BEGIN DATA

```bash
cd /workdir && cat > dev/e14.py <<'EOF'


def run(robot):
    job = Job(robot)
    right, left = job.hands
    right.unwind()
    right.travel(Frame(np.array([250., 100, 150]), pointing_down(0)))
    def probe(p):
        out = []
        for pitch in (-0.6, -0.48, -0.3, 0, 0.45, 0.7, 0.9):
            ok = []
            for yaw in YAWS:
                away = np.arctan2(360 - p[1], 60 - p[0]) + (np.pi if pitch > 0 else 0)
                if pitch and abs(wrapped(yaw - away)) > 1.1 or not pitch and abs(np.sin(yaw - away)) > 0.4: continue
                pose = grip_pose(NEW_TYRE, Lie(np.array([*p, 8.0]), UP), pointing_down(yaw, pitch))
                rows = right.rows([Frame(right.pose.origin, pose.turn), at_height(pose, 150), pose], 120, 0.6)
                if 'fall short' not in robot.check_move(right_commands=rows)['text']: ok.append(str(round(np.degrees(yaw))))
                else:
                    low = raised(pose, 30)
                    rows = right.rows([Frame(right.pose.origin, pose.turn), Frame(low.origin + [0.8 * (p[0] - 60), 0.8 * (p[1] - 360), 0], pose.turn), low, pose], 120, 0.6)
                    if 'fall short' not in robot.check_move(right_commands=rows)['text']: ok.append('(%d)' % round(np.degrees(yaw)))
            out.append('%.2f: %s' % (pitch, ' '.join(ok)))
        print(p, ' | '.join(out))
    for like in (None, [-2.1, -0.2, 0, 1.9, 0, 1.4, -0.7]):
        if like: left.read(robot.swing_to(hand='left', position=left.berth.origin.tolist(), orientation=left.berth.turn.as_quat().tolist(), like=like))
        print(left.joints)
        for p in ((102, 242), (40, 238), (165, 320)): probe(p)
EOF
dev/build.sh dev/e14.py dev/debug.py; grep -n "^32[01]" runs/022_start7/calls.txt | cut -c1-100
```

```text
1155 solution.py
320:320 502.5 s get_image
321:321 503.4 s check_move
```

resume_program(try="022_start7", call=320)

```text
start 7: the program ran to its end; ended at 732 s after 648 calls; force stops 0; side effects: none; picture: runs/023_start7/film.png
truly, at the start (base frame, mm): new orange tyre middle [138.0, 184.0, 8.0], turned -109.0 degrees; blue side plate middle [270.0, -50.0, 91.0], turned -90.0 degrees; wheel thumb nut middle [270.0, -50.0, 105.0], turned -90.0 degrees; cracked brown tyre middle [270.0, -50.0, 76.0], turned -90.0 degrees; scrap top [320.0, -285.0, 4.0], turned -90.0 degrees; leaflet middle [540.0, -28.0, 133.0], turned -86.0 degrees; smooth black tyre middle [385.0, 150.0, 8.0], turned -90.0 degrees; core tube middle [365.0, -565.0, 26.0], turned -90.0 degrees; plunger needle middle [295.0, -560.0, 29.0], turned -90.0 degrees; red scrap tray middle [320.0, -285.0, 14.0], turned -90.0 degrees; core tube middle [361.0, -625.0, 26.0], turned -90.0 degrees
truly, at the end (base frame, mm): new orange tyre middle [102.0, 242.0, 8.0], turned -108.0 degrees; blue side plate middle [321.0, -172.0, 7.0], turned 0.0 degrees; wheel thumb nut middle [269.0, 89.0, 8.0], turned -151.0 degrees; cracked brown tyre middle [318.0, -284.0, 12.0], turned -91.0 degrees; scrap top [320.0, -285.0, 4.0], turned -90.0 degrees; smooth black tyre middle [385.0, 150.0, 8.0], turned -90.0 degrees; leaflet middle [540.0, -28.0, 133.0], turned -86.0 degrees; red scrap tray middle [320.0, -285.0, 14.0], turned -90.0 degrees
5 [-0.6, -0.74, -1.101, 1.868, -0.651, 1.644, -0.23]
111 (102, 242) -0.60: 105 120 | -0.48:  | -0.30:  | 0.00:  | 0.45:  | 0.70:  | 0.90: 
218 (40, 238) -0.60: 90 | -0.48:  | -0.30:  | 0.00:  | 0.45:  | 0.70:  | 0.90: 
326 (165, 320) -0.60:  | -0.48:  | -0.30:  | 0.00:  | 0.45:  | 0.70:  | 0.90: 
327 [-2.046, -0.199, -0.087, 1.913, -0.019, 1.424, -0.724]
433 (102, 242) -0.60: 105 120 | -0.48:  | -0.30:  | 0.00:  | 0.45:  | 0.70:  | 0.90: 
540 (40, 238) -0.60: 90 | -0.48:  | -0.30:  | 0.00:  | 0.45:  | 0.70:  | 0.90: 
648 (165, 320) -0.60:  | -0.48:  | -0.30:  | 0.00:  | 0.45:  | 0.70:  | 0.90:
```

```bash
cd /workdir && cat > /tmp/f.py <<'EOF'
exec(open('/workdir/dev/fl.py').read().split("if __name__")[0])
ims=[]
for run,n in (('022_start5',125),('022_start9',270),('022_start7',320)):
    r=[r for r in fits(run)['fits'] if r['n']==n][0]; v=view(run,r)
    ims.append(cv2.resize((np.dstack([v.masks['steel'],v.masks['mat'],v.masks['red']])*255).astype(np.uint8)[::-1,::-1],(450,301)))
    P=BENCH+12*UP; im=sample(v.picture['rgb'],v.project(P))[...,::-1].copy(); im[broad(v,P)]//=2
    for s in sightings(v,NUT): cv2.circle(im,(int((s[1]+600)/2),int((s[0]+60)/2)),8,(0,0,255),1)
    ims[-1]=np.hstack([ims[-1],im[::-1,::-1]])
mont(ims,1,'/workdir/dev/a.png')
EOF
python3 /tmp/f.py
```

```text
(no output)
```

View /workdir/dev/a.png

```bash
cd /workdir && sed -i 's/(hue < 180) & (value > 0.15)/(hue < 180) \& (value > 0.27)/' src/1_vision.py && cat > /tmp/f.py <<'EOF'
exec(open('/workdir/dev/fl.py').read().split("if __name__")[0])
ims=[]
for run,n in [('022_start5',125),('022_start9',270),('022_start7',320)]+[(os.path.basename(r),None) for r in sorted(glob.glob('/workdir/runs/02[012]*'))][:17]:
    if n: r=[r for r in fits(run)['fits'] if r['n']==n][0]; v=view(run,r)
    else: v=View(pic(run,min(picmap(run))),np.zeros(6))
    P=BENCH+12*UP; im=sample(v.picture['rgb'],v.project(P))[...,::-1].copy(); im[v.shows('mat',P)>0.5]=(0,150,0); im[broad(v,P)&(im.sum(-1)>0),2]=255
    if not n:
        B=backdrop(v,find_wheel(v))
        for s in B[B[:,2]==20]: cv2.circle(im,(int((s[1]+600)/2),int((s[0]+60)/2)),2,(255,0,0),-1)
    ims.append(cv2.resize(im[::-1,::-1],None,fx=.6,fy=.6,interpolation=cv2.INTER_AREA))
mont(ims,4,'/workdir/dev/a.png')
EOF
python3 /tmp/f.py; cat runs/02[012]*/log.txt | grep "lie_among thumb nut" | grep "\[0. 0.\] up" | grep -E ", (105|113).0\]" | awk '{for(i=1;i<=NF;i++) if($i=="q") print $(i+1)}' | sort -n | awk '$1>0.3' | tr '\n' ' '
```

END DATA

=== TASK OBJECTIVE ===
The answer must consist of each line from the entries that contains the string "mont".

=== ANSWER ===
mont(ims,1,'/workdir/dev/a.png')
mont(ims,4,'/workdir/dev/a.png')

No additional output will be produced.